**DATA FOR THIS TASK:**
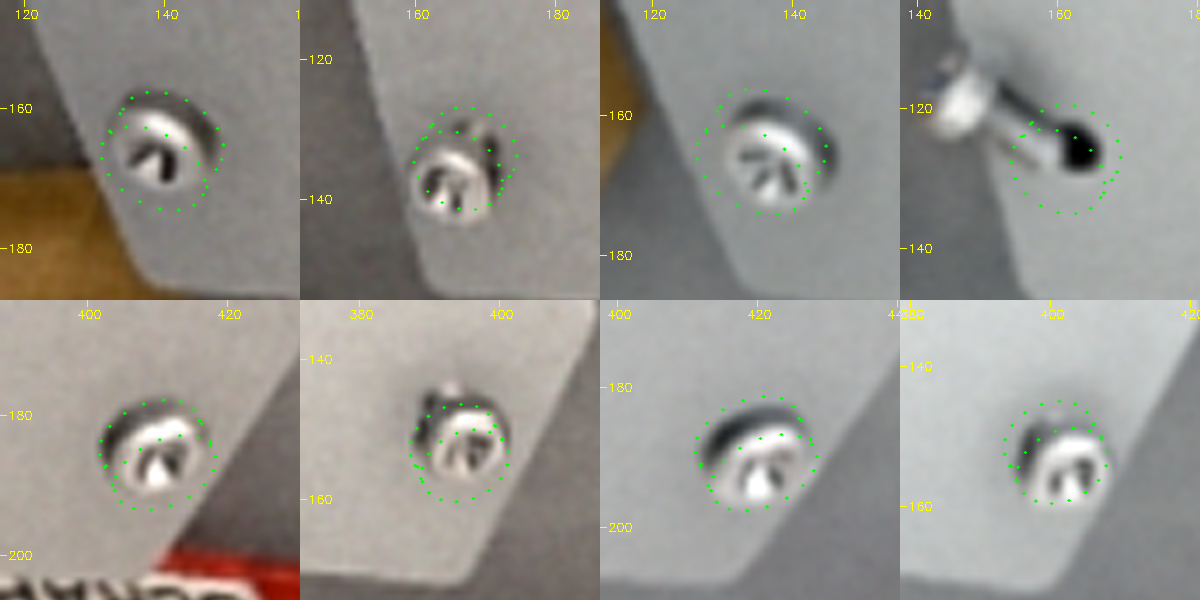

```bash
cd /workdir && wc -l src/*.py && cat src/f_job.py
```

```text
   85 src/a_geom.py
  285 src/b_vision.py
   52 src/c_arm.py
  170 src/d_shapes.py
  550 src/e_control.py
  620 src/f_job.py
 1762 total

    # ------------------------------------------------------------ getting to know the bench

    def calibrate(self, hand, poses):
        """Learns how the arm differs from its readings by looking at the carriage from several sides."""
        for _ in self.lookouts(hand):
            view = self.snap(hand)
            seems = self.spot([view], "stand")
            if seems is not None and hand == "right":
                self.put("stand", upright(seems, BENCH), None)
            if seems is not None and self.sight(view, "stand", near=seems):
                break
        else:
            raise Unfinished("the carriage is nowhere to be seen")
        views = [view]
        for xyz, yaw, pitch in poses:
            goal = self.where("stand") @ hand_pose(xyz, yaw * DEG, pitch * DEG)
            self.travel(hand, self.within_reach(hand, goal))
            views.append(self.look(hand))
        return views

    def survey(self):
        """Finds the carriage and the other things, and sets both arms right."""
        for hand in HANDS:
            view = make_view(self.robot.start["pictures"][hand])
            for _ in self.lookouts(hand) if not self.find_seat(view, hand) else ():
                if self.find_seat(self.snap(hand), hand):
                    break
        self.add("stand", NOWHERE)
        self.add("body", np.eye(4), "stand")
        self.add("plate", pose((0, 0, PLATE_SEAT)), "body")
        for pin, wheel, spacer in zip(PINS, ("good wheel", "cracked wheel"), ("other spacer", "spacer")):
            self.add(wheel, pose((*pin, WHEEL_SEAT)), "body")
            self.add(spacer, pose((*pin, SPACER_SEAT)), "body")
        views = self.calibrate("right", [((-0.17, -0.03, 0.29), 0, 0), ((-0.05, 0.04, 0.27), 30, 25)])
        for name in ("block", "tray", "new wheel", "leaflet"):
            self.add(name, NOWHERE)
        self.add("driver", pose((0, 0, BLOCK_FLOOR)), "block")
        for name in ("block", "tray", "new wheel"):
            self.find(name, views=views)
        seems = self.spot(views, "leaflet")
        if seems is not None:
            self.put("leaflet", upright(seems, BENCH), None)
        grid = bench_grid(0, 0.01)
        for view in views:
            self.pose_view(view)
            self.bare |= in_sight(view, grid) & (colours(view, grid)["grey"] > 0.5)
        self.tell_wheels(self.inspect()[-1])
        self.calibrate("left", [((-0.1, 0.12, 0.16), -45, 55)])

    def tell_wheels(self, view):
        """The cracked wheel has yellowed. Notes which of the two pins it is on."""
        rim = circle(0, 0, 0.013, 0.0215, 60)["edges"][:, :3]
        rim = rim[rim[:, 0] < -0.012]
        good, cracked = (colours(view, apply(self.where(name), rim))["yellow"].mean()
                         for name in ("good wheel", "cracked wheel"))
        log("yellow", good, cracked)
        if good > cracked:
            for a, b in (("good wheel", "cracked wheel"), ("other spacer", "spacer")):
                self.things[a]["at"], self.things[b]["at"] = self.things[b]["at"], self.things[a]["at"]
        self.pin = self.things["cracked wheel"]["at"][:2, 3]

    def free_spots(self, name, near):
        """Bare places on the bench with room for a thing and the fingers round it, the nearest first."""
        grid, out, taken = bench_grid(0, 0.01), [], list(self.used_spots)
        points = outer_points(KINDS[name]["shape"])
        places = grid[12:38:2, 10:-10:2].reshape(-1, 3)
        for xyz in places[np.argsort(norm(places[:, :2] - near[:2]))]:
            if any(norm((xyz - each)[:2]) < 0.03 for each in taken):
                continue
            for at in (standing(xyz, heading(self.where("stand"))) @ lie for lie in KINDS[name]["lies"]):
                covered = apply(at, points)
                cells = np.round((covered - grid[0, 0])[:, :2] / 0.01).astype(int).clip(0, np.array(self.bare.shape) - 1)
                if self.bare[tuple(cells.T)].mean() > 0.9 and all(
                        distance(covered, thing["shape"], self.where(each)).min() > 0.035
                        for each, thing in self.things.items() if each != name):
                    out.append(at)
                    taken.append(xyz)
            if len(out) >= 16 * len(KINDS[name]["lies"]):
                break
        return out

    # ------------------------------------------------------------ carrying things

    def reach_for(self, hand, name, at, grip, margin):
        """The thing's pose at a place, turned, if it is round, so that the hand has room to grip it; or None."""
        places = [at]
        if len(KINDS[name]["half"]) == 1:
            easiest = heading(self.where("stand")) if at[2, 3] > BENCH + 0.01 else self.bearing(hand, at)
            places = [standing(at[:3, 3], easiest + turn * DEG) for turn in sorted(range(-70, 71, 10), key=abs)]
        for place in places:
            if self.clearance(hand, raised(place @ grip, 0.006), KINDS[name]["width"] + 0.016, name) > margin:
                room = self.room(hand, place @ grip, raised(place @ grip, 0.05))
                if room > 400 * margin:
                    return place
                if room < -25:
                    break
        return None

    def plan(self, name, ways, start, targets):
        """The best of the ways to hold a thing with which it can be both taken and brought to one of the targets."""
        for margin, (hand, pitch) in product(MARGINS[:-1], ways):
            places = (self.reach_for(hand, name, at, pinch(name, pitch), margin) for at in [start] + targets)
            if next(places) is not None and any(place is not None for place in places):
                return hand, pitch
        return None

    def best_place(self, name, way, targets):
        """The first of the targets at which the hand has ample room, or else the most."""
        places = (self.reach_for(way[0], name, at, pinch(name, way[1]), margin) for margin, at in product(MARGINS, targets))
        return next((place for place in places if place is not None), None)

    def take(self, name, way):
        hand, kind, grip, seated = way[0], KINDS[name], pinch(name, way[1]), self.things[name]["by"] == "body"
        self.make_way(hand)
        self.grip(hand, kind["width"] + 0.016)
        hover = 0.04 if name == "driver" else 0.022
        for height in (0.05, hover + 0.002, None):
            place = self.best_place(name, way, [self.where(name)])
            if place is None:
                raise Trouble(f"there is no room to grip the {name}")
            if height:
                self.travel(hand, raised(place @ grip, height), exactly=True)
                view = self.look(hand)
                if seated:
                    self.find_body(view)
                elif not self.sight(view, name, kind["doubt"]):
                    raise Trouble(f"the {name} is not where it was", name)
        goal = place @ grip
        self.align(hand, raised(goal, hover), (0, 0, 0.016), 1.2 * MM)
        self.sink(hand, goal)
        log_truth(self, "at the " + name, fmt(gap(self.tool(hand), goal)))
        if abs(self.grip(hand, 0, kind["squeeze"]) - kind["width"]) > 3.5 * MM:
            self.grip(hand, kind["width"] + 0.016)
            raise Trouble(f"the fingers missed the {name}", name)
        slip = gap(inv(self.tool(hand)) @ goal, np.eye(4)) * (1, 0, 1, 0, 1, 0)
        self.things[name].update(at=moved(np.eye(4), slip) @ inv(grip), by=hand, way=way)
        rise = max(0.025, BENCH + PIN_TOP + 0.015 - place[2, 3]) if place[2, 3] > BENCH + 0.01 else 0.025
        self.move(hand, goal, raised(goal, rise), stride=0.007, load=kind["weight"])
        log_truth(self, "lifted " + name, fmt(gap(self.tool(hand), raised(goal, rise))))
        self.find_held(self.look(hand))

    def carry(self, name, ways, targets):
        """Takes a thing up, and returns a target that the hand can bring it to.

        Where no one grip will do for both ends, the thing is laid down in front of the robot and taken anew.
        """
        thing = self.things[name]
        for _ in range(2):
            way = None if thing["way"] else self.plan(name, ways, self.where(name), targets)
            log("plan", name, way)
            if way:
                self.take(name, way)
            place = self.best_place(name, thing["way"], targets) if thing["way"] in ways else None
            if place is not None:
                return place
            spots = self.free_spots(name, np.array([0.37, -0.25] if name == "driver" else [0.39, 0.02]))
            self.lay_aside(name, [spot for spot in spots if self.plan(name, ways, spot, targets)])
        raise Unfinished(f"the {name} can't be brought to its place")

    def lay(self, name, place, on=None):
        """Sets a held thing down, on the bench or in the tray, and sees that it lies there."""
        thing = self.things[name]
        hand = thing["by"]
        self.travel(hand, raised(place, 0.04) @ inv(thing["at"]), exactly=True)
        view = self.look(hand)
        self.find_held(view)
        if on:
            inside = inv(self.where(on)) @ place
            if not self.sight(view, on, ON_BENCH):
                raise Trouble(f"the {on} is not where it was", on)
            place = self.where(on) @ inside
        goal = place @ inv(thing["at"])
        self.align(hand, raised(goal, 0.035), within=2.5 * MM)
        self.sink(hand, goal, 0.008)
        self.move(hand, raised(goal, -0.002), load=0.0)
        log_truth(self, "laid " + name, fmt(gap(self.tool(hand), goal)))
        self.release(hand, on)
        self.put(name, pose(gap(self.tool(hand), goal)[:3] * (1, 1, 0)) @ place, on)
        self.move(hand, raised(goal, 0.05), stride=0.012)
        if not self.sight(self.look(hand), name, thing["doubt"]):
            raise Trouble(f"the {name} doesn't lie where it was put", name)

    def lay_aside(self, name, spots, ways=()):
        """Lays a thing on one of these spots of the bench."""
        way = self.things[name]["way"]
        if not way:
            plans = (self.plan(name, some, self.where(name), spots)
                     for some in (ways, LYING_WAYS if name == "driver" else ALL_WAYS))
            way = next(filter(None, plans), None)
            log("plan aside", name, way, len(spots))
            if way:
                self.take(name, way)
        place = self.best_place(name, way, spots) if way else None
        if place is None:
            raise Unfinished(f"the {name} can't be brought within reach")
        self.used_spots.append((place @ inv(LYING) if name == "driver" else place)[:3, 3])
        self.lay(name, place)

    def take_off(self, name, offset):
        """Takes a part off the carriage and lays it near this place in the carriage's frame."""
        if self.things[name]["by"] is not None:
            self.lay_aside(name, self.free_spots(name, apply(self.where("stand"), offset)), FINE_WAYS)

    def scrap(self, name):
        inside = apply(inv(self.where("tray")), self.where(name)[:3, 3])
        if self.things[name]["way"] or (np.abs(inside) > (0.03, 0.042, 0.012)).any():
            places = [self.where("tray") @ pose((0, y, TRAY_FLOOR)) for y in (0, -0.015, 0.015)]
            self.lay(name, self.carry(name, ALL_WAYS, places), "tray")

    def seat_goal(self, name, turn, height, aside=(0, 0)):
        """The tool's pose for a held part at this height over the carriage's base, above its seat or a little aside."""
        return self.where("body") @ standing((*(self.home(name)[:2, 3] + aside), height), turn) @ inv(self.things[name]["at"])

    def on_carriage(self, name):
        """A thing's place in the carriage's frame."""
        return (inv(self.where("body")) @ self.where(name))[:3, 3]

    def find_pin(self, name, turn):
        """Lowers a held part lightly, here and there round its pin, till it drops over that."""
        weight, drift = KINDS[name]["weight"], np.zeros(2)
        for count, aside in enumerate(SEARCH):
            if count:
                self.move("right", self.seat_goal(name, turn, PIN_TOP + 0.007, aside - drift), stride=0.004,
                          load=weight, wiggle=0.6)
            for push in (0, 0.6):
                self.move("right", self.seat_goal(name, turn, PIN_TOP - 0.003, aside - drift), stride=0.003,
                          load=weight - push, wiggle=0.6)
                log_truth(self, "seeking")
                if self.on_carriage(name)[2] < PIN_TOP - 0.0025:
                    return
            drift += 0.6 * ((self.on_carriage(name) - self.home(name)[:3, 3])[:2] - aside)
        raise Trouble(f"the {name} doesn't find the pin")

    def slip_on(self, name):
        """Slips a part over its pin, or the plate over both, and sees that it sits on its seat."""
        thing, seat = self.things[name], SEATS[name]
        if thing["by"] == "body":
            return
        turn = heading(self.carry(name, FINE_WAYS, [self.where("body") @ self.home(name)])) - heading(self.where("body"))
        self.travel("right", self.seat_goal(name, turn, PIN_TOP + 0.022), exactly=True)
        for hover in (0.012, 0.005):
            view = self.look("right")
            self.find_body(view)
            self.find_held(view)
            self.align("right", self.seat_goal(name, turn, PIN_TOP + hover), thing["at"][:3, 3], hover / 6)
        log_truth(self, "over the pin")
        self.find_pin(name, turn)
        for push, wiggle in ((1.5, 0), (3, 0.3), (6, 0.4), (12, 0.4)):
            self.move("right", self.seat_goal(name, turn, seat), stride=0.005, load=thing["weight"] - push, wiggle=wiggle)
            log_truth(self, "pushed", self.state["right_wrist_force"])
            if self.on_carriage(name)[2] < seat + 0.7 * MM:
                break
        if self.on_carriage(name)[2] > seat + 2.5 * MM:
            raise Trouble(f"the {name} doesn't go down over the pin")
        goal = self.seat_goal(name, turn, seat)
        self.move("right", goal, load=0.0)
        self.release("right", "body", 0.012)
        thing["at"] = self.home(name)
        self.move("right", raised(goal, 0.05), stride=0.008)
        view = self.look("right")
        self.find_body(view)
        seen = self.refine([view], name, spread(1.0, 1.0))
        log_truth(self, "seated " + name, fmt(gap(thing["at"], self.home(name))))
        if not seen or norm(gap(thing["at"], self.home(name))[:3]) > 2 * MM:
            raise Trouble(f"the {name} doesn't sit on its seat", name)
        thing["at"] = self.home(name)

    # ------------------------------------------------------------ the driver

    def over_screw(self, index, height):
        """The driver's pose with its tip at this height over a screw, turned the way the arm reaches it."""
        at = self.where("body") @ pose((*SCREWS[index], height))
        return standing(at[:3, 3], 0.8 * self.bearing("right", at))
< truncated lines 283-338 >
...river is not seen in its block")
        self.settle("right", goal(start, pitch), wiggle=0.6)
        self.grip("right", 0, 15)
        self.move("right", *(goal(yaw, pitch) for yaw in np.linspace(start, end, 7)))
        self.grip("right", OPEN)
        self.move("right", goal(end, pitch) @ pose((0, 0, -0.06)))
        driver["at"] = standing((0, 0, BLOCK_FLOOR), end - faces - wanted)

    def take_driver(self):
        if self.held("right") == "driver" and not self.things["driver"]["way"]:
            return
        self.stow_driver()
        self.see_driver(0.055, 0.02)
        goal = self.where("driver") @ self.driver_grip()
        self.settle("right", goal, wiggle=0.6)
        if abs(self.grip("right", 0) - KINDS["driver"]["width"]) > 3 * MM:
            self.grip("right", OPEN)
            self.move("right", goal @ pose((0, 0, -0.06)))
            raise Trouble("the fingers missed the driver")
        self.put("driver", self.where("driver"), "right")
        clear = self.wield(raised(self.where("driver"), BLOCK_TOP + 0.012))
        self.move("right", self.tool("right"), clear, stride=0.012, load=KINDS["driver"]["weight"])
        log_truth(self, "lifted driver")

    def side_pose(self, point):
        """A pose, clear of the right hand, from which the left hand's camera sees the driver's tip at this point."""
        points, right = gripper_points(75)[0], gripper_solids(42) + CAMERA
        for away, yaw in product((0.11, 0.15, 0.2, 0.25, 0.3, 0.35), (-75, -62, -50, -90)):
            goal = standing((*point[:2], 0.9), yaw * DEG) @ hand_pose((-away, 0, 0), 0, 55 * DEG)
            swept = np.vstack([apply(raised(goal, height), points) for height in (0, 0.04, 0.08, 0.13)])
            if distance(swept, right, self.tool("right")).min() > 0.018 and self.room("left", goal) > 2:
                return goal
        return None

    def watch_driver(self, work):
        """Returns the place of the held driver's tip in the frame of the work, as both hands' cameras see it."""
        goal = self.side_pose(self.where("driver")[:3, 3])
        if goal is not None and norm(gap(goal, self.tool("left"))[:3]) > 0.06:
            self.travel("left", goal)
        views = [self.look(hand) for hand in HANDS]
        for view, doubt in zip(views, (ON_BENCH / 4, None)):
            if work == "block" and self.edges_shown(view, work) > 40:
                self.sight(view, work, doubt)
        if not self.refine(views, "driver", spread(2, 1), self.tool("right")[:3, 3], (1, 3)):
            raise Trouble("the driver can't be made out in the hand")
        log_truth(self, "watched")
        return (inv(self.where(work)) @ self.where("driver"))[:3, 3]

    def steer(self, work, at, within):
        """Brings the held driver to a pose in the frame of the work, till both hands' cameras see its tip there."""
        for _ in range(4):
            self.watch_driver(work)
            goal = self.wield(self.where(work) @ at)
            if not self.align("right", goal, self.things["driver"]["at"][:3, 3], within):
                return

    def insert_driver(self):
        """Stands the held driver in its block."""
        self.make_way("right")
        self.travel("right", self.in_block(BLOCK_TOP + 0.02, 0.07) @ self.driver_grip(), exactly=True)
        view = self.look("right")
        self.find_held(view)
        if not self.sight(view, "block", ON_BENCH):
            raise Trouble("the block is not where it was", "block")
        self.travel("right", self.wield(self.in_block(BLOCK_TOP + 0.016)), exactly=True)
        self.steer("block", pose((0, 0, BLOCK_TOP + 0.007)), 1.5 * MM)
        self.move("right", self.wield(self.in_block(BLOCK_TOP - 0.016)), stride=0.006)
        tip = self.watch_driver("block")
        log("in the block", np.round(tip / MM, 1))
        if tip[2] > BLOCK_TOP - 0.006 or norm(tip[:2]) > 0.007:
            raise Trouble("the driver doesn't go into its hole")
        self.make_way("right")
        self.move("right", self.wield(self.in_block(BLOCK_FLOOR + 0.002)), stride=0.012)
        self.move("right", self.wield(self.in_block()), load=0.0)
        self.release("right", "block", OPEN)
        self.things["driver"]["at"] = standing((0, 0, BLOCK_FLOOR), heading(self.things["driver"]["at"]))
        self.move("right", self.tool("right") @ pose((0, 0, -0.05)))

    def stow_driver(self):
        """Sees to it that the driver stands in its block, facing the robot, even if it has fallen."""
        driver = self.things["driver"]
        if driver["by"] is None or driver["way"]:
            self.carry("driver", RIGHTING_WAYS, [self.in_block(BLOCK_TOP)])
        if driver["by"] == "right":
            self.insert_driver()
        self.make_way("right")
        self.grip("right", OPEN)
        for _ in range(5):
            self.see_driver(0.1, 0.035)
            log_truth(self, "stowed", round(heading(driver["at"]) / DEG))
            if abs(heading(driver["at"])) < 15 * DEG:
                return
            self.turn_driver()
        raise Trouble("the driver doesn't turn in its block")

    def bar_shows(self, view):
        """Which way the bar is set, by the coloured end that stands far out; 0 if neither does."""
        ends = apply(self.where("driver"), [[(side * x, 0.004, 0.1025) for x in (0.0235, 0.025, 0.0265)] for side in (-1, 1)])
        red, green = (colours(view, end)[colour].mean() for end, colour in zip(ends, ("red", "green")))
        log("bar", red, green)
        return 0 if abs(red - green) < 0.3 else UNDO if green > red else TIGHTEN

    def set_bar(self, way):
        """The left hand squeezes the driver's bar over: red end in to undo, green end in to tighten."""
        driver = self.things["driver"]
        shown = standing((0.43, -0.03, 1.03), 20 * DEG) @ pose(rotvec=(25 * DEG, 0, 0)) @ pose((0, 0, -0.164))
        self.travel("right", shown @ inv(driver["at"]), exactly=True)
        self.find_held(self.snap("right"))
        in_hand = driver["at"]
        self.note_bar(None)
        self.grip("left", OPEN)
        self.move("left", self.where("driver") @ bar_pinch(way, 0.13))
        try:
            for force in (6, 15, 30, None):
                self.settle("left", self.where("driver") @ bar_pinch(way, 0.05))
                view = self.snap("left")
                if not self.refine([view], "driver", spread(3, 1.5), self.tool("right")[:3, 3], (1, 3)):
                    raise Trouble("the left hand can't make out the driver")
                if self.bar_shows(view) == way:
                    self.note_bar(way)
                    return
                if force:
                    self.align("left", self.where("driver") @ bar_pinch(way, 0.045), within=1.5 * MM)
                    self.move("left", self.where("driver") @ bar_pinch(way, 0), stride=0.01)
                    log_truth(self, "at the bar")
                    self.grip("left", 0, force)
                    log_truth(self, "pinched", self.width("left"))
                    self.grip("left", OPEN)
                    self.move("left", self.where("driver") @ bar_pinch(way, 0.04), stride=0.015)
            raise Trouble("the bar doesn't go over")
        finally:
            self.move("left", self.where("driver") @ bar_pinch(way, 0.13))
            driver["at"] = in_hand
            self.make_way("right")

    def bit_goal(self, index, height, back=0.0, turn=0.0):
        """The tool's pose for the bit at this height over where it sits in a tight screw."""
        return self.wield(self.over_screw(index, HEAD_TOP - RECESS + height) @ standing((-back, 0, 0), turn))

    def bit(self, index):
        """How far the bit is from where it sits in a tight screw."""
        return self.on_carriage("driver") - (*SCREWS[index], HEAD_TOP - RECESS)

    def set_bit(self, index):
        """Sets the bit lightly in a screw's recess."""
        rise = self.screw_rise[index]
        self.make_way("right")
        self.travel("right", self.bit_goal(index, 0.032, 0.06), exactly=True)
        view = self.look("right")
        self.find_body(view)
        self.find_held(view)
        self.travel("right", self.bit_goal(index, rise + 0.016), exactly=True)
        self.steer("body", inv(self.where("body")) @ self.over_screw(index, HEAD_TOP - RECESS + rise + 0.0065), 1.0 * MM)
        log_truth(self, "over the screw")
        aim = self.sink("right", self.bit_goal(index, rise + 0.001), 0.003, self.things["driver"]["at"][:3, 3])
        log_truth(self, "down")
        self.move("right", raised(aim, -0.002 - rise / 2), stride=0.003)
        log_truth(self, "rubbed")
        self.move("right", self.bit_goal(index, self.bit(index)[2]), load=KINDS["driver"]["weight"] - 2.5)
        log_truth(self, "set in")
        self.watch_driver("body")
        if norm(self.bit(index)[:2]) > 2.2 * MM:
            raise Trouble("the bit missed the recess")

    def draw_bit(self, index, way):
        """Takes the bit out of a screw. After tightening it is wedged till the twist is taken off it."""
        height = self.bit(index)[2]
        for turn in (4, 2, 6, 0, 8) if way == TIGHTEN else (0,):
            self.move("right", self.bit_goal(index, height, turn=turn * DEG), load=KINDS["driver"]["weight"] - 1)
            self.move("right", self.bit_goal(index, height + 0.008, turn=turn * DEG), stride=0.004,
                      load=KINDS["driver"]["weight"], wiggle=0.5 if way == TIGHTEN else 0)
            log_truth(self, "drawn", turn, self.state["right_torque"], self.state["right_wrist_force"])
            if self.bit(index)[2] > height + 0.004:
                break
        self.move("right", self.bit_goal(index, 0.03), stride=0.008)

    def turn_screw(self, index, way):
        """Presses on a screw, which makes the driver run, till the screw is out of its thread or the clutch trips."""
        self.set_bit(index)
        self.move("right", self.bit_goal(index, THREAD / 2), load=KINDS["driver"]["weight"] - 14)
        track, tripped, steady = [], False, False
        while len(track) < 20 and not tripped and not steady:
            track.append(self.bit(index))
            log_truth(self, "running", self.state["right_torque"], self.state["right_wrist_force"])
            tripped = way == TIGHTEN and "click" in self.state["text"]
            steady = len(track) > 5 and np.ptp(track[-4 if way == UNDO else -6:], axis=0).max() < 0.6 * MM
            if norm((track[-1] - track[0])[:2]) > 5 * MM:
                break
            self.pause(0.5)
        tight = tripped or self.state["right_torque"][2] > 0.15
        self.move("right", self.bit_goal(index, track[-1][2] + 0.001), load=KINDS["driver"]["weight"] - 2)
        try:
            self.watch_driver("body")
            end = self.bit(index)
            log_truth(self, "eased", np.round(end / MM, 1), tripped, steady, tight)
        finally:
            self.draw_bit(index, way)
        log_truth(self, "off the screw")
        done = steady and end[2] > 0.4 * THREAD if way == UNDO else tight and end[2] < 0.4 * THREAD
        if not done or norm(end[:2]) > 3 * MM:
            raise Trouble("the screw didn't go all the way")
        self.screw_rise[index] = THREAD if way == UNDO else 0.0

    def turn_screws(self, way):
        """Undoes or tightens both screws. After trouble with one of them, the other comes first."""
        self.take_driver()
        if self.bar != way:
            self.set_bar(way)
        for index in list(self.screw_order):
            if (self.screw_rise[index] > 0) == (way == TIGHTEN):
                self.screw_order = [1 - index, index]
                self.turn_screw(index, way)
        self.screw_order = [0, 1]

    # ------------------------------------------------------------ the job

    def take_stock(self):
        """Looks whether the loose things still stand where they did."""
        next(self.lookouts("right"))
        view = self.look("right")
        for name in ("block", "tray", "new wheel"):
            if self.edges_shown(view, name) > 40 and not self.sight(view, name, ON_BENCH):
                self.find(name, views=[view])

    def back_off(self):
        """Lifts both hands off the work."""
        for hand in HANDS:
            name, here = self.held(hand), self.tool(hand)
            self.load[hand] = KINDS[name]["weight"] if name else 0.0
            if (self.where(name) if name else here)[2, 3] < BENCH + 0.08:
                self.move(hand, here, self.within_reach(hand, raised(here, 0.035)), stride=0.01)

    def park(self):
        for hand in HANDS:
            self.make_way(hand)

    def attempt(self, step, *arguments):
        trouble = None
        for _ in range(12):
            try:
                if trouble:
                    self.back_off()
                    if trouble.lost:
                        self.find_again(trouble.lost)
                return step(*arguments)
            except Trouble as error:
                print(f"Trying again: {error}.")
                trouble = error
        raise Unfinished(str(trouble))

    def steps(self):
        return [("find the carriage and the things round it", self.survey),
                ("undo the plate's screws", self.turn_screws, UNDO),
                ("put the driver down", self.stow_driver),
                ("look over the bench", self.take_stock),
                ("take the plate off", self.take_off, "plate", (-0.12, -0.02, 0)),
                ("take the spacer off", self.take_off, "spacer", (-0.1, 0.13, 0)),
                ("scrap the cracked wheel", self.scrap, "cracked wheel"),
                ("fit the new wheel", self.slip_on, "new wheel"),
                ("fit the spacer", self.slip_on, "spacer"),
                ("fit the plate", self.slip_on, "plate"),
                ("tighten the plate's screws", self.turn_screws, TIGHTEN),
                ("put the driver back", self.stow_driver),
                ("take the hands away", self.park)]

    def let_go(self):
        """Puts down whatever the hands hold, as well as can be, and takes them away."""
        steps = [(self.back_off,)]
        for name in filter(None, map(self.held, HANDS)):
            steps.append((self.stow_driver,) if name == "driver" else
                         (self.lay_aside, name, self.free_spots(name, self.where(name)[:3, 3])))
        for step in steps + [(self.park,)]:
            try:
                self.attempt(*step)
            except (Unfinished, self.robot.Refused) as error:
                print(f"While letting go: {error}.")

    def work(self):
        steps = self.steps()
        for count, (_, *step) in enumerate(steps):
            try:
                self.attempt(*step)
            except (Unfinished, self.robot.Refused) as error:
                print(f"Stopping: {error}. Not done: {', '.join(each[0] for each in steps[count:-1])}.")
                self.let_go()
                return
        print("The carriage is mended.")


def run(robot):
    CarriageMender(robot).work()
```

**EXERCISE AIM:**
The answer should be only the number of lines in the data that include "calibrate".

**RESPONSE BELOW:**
3